Not quite, because the UserDict is a somewhat weird dict subclass which contains a cache of User wrapper objects that map to the active subset of users in the database. Using in checks if the User object is in the cache, which doesn’t necessarily mean that the user doesn’t exist in the database. Actually attempting to access the user object ensures retrieval from the database.

What I would expect to work but still doesn’t is user = app.users.get(username, None) which doesn’t work because get wasn’t implemented in the users dict. This is just a bug that I found when writing this answer for the first time.

The KeyError was designed for a real error case

I also don’t think this is quite true. It’s a pretty common pattern to attempt access and catch key errors instead of checking presence and then accessing, which redundantly checks presence again. In dict-like proxy objects, this can mean multiple database accesses.
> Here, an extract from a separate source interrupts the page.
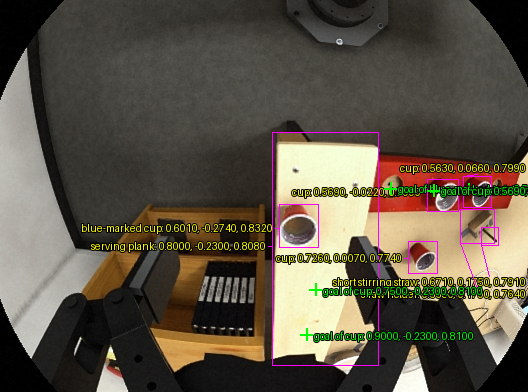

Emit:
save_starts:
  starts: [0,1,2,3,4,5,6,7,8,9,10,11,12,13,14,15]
Raising KeyError doesn’t mean a mistake was made, it just means the item isn’t present. get would be the most common way to do this, though, I think, and what I would use after I fix get in the UserDict.

Thank you for the insights!

@minrk and @1kastner, thank you for your responses and insights! @minrk Your information has been super helpful in figuring out how to proceed with writing the authenticator.

I’m happy to open an issue describing my use case, but it may take me a couple of days to find the time.

@minrk I just submitted an issue. Thanks for your help!